The day he turned fourteen, his teacher had decided to stop at his house to inform his parents of what would surely be an important development. They felt he was incredibly intelligent—that he could even qualify for extremely high-end private schools. She was going to suggest a method of financial aid that could help them out substantially. His father was somewhat sober, amazingly, but he had waved his teacher away pretty much. At the end of the night, he had been on the receiving end of his first punch. His jaw broke. The one thing he remembers is the look of his mother on the way to the hospital.

She attended her first school dance when she was sixteen. She had gotten a decent dress secondhand and decided that she would attend…with or without her mother's permission. It was her first show of defiance. When she returned home, her mother pulled her down to the basement by her hair, and began to rip parts of the dress off of her, beginning to claw at her own daughter's skin. She had the scratch marks on her shoulder for weeks. The scraps of fabric are still in her possession.

When he was twenty, his father told him he would never amount to anything. When she was nineteen, her mother still kept trying to maintain that sneering veneer on, trying to belittle what was left of their relationship. At twenty, she figured out that all her mother needed was someone to abuse. At the ages of twenty-one, they both decided that staying at home would only be toxic to themselves. Within months, they left for the only safe haven they felt was left. She left for college. He left for the military.

Several decades later, he was introduced to who he certainly thought was one of the most beautiful people he had ever seen before. She flashed him a brilliant smile as his warm eyes washed over her, trying to assess whether or not she was genuine. She decided to offer him a position on her expedition. For the first time in his life, he felt wanted, and though Antarctica was a comfortable place for him, it didn't fit him. And neither did any of the other continents. He shrugged it off and decided to go. It wasn't as if his family would mind.

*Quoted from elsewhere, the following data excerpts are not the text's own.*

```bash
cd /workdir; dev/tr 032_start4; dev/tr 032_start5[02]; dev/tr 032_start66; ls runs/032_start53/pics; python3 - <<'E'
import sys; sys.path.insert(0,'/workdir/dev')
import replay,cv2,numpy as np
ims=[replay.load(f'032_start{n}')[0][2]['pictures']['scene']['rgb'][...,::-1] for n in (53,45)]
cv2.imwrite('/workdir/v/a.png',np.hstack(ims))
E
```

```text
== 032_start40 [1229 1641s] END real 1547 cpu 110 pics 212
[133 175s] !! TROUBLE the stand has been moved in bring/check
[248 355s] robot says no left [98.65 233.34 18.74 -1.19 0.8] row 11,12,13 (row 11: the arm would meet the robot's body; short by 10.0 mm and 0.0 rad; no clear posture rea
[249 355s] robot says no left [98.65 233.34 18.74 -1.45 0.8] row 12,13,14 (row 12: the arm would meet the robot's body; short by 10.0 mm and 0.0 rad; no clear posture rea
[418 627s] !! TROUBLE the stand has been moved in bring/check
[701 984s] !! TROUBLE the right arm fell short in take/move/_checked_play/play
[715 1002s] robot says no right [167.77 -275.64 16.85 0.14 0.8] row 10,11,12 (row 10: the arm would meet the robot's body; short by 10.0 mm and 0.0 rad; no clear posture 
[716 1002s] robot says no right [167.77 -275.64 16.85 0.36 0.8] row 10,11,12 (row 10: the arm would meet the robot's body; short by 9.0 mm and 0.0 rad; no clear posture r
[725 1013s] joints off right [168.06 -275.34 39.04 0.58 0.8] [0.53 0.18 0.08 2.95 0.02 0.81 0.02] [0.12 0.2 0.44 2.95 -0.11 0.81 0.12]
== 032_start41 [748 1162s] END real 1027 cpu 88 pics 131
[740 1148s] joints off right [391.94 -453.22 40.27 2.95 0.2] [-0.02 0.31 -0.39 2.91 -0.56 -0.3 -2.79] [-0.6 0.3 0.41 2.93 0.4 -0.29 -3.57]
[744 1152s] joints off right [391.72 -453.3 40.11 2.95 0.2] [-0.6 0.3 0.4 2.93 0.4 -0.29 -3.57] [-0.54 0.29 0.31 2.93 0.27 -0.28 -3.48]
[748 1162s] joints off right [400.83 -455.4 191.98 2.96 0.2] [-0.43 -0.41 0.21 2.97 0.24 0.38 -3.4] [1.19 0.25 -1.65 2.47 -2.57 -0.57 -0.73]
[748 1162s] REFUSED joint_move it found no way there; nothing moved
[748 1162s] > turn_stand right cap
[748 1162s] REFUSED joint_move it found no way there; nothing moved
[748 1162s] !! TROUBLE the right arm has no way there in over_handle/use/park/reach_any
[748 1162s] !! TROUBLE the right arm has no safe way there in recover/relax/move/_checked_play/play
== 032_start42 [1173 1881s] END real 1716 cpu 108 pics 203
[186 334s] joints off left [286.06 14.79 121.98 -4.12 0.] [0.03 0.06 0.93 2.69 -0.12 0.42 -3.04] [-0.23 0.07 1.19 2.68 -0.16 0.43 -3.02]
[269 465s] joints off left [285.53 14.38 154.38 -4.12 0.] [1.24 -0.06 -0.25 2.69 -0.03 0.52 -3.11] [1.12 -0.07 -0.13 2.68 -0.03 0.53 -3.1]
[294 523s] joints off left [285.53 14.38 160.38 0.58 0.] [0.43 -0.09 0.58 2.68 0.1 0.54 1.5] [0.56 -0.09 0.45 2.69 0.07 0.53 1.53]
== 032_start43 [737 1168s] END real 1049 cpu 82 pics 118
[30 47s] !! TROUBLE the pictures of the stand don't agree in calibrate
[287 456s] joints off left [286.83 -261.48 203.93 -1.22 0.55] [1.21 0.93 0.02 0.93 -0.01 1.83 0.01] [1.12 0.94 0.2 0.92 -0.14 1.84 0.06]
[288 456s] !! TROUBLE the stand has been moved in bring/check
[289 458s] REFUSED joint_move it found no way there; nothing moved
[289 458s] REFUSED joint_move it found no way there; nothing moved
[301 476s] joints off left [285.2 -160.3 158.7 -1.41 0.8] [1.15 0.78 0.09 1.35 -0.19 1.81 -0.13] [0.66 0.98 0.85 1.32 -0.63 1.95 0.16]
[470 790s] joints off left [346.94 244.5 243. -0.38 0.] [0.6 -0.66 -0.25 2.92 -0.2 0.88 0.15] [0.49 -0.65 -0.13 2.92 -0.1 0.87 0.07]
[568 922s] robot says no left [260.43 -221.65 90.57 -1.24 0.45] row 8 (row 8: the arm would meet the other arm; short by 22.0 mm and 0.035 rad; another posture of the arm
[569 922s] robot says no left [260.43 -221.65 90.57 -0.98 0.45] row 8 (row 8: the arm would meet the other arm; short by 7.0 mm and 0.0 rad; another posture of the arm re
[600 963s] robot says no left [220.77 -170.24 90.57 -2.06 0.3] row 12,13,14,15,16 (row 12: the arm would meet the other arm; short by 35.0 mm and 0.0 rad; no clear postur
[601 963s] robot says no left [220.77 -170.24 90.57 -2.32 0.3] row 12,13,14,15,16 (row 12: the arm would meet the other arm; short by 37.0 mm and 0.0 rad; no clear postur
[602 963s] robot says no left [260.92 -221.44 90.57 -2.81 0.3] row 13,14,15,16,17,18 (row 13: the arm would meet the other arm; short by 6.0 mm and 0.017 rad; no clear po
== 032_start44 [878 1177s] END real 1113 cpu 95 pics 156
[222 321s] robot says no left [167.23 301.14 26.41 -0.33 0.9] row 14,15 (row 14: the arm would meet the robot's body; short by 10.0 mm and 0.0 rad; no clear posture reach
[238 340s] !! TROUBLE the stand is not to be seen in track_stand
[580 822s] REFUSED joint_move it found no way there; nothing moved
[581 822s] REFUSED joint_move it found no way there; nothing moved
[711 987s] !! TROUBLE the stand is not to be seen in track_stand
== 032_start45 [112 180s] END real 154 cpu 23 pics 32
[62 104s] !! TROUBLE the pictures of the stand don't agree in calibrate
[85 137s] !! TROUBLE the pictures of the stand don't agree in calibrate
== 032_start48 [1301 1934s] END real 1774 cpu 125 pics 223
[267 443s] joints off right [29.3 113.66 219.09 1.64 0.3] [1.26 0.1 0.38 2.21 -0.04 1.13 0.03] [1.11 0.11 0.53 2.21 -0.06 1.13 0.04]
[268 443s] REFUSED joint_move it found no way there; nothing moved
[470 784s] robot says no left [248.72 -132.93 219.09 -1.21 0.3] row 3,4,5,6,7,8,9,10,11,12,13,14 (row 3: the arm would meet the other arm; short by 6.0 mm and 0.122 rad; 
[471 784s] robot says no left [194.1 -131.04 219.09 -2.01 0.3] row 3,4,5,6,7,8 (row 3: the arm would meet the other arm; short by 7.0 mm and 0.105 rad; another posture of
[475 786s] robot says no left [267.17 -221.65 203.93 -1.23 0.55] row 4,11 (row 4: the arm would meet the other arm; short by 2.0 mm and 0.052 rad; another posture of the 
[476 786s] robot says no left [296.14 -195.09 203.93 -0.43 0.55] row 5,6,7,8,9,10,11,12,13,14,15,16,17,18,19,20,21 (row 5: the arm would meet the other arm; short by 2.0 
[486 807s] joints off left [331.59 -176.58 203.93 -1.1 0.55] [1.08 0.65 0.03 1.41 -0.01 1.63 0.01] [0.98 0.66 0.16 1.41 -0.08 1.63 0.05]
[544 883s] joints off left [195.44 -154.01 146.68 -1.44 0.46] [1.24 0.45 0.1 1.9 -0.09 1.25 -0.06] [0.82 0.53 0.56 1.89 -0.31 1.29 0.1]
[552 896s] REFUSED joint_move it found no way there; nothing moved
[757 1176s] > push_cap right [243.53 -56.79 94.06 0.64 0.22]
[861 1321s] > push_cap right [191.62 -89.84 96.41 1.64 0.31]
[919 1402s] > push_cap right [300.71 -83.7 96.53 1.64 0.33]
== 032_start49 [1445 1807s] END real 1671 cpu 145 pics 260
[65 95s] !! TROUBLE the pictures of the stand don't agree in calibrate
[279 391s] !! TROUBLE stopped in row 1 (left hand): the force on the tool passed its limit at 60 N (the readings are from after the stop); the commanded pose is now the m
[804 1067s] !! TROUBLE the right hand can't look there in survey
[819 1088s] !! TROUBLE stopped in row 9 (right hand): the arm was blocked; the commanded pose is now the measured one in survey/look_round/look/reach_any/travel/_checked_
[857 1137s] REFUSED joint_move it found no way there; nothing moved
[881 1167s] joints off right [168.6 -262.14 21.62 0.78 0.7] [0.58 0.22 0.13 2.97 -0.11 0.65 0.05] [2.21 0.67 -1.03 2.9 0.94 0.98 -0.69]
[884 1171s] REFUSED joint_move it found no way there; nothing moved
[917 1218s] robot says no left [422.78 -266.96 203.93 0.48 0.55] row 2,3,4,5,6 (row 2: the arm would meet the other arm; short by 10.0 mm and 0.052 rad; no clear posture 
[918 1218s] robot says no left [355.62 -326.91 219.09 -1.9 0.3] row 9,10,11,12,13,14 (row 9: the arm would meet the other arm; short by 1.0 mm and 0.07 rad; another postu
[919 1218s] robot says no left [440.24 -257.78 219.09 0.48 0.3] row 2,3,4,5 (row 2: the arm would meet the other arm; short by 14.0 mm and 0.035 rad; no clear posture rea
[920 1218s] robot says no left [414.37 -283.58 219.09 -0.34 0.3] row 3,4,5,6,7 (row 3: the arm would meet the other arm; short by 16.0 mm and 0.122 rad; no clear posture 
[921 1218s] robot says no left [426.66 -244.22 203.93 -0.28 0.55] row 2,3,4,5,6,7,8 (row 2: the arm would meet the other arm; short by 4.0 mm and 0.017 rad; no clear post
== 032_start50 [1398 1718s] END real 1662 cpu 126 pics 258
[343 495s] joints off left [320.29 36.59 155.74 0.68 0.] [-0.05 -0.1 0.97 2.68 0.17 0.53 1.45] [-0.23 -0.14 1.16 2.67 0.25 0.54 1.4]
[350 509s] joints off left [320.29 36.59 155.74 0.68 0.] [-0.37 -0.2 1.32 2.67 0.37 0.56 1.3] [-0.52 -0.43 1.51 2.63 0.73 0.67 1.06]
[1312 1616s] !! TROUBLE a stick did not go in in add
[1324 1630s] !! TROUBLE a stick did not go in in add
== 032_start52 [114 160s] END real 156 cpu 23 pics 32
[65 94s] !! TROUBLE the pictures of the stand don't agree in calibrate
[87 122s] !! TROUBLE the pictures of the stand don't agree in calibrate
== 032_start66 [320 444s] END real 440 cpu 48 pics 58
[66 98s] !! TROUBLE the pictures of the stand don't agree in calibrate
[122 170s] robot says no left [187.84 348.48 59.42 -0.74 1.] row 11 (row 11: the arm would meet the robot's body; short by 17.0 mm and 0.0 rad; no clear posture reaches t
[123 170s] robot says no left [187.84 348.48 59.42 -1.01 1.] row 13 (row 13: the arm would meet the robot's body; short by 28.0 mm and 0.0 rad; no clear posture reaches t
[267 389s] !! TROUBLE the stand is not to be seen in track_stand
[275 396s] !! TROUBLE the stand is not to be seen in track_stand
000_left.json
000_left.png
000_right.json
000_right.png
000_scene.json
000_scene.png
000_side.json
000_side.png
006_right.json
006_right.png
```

Several years after that, she found herself standing in the center of a giant hexagon. Her smile quavered a bit with nervousness. Carson headed the proceedings. She could have laughed. She smiled, and received every cultural tradition the motley group of citizens at Atlantis had to offer. The ring was slightly cool when he placed it on her finger. When she danced with him, she could feel the tulle and the chiffon gliding gently with them. At two a.m., she dug through her endless belongings, grabbed the pink scraps of fabric, and burned them.

On an unbelievably tranquil day at Atlantis, she opens her eyes, blinking unsteadily. There are at least six or seven people crowding around her, odd smiles pasted on their faces. She reaches out with one hand, blinking at the oddness of the orange light streaming through the only window in the room. A woman laughs softly. She reaches up and begins to play with the soft brown curls. A tired chuckling greets her, and she cries out suddenly when she feels herself being moved. When her green eyes focus again on the large, bright eyes of someone else, she quiets. "Wednesday's child, huh?" She smiles as she finds herself gently falling to sleep.